Le “plein air” de Cézanne est une conséquence de l’itinéraire indiqué précédemment par une autre figure de proue de la peinture universelle, Coubert. Parce que sa façon de vivre et de travailler était sa ressource vitale, et que son art de peindre était comme sa façon de respirer. L’air qu’il respirait chaque jour. Dans “La rencontre” (Bonjuor Monsieur Coubert, 1854, Musée Fabre, Montpellier), Coubert se pose en pionnier de l’art de la peinture “à l’air libre”. Cette influence, ainsi que celle de Pisarro, a dû marquer l’art naissant de Cezanne. Son leitmotiv au regard de son immense œuvre de paysagiste.
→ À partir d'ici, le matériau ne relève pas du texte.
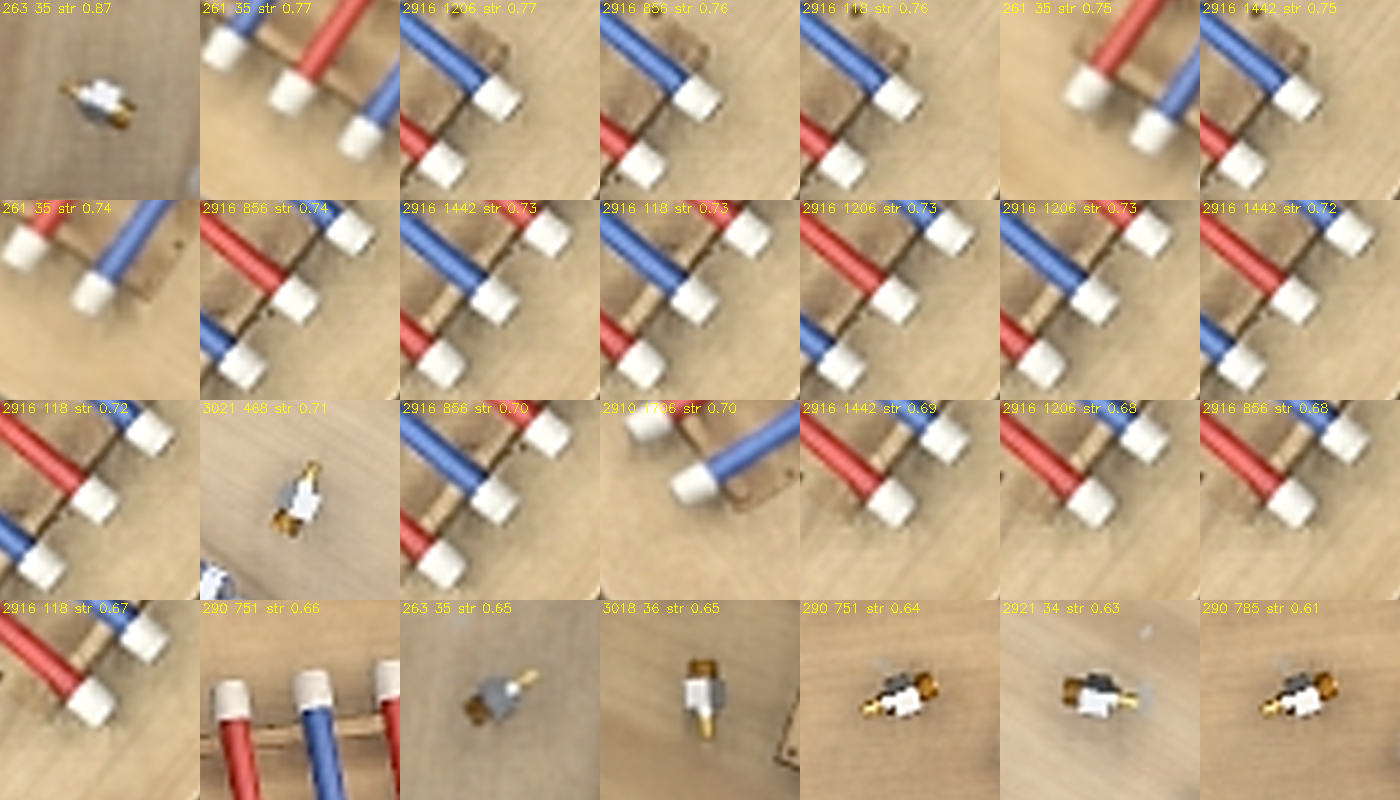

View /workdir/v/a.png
"La rencontre" (Bonjuor Monsieur Coubert, 1854, Coubert

“La rencontre” (Bonjuor Monsieur Coubert, 1854, Coubert

Les débuts de la pratique du plein air

Et mon leitmotiv est de poursuivre les professeurs qui m’ont appris à regarder “en couleur”. Superposer la vision linéaire et noir et blanc que les maîtres de dessin de l’académie m’ont imposée avec de très bonnes intentions, afin d’aiguiser mon observation. Mais ces maîtres coloristes, imprégnés du “plein air”, de ceux de l’école de Barbizon, Corot, Pisarro, et bien d’autres, et même Cézanne, m’ont éveillé à la peinture en plein air. Le “plein air”, la peinture de paysage inspirée de “l’air de Velazquez”, pour découvrir une combinaison de couleurs si naturelle et “atmosphérique” qui n’avait jamais été représentée en peinture auparavant.

Le "plein air" dans Le rocher rouge, 1895, Paul Cézanne

Le rocher rouge, 1895, Paul Cézanne

Comme on peut le voir dans Le rocher rouge (Arbres et rochers, 1900) Musées Nationaux (Walter-Guillaume), la lumière qui irradie l’œuvre de Cézanne est polarisée par l’effet simultané de la touche et du chromatisme. Elle n’en demeure pas moins d’un réalisme naturel en accord avec le lieu et l’époque où le tableau a été exécuté.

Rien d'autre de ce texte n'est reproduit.